Make the Most of Your Rear Extension Project, Home Architecture and Interiors Images
How to Make the Most of Rear Extension Project Tips
Home-enhancing powers of going higher than one storey are significant – Architectural Article by Houzz
6 Mar 2018
Make the Most of Your Rear Extension Project
The home-enhancing powers of going higher than one storey are significant. Check out these tall ideas
Full article first published on Houzz
When you’re already extending at the back of your house, it could be the perfect time to consider just how much extra space you really could create – especially if you’re not confined to a one-storey design. And there’s a surprising number of ways to take your rear extension up a level (or three, or four).
Yes, Planning Permission can be tricky, as can finding the smartest and most building-sensitive way to aim higher, but these inspiring projects from the Houzz archives might give you some unexpected ideas with which to get started if this is a project you’re considering.
Choose interesting glass
Opting for factory-style glazing at the back of this house gives it a characterful look from the outside. Inside, meanwhile…
Here, you can see the lower-ground floor of this interesting, newly created space, where an open-tread staircase with glass balustrades will add a light touch to the open-plan living room. Two sets of French windows within the glazing – one on either side of the brick column – open to the garden.
This part of the house is, in fact, the basement of this terraced property. Above it is the kitchen, on the ground floor (see next photo). There was already a dark, single-storey space at the rear of the building. “We needed to find a way to effectively connect the floors into a single, useable space that felt like one room, and create a superb live-work area, not just a ‘bolt-on addition’,” explain the architects at Holland Green.

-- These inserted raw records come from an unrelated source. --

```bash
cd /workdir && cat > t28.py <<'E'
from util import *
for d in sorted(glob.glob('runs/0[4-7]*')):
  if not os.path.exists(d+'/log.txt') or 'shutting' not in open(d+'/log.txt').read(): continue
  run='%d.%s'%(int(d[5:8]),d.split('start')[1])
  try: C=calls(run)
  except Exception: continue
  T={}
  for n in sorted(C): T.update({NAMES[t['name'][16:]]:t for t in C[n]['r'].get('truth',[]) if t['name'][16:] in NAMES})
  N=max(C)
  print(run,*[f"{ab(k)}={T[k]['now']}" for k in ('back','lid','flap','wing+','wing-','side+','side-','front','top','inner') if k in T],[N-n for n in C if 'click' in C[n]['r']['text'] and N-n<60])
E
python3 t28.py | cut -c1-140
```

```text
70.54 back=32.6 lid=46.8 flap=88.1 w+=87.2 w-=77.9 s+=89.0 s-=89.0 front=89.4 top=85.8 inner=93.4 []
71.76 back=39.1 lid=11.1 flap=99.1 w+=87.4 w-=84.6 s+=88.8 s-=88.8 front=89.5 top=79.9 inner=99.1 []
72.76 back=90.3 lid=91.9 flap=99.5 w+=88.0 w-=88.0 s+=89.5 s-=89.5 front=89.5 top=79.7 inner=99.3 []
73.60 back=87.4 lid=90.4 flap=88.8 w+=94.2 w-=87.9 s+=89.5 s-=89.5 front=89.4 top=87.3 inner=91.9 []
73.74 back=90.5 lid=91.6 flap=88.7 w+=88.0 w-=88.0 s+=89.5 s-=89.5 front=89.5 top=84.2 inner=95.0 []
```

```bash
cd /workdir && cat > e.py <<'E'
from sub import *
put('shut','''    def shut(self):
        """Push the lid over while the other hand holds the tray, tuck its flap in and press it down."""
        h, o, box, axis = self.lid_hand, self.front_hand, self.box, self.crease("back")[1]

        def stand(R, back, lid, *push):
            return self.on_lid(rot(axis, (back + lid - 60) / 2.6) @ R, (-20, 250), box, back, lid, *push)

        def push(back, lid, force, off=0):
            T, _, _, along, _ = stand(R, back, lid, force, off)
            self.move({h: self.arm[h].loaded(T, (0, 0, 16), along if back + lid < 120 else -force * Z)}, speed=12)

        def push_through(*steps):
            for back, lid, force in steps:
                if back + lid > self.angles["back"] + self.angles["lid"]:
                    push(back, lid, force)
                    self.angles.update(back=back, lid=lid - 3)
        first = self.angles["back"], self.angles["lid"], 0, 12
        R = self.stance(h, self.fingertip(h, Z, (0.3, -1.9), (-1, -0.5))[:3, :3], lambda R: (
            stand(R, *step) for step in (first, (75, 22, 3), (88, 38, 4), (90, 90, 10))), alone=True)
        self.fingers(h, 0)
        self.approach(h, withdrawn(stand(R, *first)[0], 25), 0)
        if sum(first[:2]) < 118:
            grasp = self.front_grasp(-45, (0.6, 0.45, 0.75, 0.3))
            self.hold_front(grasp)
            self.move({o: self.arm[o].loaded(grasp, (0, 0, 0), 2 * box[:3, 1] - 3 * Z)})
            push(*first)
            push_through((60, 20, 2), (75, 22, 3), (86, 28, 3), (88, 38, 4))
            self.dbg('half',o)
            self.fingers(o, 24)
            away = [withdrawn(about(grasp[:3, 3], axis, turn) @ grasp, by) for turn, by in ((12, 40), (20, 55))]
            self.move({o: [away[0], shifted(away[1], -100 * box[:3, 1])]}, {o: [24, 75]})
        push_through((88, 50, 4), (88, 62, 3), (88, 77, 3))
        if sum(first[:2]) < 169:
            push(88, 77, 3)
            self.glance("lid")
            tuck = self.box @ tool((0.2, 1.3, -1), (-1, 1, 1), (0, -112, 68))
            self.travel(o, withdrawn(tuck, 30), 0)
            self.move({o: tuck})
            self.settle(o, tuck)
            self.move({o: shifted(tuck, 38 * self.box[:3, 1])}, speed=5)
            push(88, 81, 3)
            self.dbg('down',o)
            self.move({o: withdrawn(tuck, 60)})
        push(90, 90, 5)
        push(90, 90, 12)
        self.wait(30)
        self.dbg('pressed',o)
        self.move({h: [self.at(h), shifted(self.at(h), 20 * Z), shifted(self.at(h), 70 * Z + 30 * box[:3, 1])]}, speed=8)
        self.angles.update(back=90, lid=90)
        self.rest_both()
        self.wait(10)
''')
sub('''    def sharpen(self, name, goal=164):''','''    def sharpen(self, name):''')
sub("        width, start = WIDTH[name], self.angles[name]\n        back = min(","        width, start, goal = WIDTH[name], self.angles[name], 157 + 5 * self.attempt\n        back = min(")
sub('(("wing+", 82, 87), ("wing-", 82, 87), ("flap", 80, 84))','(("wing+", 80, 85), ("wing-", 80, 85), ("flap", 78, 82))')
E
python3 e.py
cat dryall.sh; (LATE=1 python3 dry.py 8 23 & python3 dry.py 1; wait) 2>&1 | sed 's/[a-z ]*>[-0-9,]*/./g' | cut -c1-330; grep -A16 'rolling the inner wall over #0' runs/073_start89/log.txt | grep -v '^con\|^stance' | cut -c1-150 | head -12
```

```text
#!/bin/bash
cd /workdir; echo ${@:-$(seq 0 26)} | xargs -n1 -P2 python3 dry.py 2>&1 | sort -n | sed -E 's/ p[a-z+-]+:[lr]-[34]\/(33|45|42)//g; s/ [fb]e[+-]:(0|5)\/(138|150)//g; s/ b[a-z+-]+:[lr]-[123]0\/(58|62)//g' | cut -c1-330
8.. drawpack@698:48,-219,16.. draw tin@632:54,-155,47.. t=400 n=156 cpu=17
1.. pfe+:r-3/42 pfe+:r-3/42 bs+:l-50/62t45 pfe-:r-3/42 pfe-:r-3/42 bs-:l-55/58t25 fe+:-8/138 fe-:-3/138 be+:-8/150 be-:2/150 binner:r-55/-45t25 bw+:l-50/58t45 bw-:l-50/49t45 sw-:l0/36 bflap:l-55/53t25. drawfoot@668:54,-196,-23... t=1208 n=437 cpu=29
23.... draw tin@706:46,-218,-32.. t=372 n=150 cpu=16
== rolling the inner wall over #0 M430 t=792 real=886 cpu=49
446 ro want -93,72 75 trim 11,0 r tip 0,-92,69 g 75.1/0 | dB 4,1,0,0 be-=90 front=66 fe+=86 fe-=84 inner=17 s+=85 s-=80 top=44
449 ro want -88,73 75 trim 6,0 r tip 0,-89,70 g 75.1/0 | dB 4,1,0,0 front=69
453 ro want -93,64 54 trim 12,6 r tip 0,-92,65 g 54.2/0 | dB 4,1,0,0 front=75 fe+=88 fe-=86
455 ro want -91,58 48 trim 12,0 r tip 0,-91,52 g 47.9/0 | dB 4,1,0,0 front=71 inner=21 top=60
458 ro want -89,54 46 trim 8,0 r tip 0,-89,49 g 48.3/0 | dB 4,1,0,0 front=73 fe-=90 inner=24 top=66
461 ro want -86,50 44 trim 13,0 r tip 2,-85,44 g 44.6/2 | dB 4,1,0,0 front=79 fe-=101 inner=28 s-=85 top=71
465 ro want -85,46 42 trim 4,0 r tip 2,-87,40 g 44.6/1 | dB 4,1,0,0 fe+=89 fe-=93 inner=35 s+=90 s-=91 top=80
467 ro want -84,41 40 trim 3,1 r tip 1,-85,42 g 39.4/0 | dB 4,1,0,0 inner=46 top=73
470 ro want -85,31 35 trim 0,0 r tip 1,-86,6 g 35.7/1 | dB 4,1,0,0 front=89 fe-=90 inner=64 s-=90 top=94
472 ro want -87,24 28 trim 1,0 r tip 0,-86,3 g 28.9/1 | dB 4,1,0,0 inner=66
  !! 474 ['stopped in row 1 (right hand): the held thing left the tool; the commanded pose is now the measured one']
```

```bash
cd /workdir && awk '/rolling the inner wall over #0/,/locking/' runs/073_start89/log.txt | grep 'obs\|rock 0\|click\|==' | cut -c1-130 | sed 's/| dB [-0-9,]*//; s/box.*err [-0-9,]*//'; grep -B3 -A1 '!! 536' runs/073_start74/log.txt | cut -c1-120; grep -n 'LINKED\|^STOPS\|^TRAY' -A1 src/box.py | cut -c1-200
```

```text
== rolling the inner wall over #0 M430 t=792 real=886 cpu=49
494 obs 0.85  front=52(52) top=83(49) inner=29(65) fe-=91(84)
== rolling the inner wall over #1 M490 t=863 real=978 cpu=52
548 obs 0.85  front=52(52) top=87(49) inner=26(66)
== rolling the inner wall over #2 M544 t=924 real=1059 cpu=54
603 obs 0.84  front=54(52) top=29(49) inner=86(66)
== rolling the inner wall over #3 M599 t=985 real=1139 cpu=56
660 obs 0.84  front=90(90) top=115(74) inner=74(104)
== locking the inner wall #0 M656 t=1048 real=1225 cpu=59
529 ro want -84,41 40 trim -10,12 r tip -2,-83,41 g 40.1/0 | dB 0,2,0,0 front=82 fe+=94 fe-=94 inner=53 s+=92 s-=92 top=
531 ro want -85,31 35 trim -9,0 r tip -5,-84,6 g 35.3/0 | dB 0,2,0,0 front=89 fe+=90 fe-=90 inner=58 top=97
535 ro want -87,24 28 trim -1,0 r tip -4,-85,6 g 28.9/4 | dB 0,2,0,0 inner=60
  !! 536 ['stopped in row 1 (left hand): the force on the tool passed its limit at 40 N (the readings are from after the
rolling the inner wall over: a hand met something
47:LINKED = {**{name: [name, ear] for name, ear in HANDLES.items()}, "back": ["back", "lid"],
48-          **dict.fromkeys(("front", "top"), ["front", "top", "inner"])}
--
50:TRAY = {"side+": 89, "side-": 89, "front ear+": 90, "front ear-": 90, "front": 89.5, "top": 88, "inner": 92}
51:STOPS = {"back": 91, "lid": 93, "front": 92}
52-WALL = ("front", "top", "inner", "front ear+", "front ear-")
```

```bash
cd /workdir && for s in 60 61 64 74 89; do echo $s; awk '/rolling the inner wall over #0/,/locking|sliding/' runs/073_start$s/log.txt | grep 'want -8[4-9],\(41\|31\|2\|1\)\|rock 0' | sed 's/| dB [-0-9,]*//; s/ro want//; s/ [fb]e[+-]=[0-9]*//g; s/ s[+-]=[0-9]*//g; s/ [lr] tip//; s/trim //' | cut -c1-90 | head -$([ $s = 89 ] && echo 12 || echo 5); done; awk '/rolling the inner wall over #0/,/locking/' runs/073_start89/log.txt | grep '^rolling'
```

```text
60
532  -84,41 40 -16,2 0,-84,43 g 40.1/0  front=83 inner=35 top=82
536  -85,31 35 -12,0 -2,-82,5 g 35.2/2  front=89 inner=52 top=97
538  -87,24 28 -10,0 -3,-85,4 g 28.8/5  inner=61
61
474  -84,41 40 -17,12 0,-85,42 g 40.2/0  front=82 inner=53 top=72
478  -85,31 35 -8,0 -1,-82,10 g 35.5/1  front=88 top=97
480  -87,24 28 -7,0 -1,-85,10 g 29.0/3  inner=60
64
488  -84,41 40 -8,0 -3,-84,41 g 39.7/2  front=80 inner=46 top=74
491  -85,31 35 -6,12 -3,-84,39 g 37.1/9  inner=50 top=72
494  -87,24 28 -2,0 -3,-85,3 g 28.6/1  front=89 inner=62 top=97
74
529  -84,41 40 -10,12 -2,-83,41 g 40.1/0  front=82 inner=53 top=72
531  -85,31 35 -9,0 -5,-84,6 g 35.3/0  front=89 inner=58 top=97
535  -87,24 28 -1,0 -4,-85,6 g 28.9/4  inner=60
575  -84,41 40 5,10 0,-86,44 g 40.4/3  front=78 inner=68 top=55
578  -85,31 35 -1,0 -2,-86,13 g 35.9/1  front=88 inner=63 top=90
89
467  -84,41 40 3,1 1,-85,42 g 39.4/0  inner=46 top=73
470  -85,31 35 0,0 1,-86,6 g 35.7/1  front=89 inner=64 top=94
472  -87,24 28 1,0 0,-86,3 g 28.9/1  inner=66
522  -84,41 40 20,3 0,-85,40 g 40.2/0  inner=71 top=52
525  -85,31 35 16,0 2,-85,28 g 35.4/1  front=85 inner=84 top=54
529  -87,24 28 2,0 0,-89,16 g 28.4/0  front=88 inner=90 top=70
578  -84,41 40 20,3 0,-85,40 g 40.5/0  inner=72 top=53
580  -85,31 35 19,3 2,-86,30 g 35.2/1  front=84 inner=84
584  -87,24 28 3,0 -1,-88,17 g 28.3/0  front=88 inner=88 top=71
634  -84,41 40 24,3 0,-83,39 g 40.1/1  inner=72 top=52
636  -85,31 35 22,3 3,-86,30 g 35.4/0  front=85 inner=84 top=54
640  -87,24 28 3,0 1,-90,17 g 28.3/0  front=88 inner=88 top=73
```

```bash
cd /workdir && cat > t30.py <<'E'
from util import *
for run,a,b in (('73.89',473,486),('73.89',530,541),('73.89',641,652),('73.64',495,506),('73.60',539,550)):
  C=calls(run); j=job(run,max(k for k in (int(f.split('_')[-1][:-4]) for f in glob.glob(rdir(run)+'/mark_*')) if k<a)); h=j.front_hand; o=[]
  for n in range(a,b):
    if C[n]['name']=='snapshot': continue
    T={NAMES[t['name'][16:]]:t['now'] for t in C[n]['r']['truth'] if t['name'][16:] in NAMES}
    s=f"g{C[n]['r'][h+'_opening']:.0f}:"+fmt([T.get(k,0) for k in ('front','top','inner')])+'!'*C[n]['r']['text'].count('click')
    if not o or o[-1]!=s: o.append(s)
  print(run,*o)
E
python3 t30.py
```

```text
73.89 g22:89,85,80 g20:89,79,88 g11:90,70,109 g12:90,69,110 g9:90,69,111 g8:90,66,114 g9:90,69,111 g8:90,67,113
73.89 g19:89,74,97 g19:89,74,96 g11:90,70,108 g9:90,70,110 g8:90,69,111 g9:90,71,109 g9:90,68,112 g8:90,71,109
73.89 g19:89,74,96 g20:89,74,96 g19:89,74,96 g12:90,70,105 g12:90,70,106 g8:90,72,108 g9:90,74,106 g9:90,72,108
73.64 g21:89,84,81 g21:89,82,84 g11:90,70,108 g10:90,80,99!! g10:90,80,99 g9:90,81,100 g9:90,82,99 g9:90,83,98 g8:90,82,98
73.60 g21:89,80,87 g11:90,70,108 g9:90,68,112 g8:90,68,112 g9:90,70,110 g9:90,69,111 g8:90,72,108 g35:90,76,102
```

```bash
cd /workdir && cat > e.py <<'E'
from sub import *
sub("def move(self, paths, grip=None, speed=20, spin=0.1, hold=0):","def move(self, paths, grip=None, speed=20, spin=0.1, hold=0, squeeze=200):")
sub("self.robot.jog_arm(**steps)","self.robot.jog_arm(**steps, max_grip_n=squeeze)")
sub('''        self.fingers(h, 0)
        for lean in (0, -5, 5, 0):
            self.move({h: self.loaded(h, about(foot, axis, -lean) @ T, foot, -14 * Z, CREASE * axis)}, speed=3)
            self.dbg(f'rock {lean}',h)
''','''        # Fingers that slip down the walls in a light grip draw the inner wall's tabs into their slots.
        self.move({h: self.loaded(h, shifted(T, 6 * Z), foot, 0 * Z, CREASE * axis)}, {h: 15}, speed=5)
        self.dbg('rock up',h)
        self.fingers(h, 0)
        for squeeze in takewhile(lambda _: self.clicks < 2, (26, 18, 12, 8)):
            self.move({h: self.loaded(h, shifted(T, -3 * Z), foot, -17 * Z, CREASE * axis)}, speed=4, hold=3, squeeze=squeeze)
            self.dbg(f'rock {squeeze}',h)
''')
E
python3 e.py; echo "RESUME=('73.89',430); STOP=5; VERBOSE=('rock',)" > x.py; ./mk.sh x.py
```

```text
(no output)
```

The result floods the house with light, has a feature bookcase that helps to connect the two floors visually, and gives both new spaces a strong connection to the garden.
The designers had a smart approach when it came to securing Planning Permission. Where neighbouring houses don’t feature double-height extensions, permission can, they say, be “rarely achievable. But we used 3D modelling to prove the project wouldn’t impact on the neighbours, and this helped us to achieve it.”
Slope off
This incredibly narrow terraced house – said to be one of the slimmest in London – is just 2.3m wide and squeezed into a gap between two larger buildings.
What was once a two-bedroom, one-bathroom home with no dining area is now a four-bedroom, two-bathroom house with a dining space opening onto the rear garden, thanks to the ingenuity of architect Tristan Wigfall of Alma-nac.
And it goes one better than a double-height extension: the sloping roof you can see at the far end of the room here actually extends across no less than three bright and airy storeys.
The secret is that, within the extension, the upper-level floors angle up to meet the sloped roof. “Cranking the floor plates to create the enlarged floor-to-ceiling heights was a key element of the design,” Wigfall says.
Stagger your floors
Rather than being sloped, as just seen, or flush, as in the first project, this two-storey rear extension, on a Grade II-listed property, is stepped, so the top part overlooks the (triple) glazed ceiling of the new room below.
Speak to design and build firms that can help maximise your rear extension project
This view, from inside the first floor of the extension, shows the newly created dining spot with its lovely garden vista. The double doors open to a glass Juliet balcony which, in the summer, provides even more of a connection to the outside.
Think outside the box (but inside the lantern…)
The renovation of this Locally Listed building by Fraher Architects involved a basement, ground and first-floor extension.
Perhaps the most striking part of the renovation is the rather unusual glazed tower, known as ‘the lantern’ due to its appearance after dark, seen here on the left-hand corner of the building. Two glass strips, one at the back of the house and another on the side, visually mark out the new and the old.
The purpose of the lantern structure was chiefly to enhance the connection between the spaces in this already tall home, and it does this in partnership with a new, four-storey staircase in the main part of the house.
The extra space created by the lantern allowed for half landings, internal openings and unusual apertures. “These,” explains Lizzie Webster from Fraher, “encourage the notion of creating internal courtyards of living spaces that are all strongly connected to one another.”
Dig deep
In order to create the space for this generously glazed two-storey extension, part of a semi-detached Victorian house, MW Architects dropped the floor level on the lower-ground floor and excavated much of the garden. The existing rear wall was flattened off and rebuilt in traditional London stock brick.
“Internally, we opened up the space on all three levels to create generously proportioned rooms,” explain the architects.
“On the ground floor, there’s a guest room and bathroom, plus a reception room/study, which overlooks the double-height void.”
A new steel staircase connects this level with the open-plan living area below. A large, frameless, corner window gives open views of the garden and a new terrace, accessible from the guest room/study.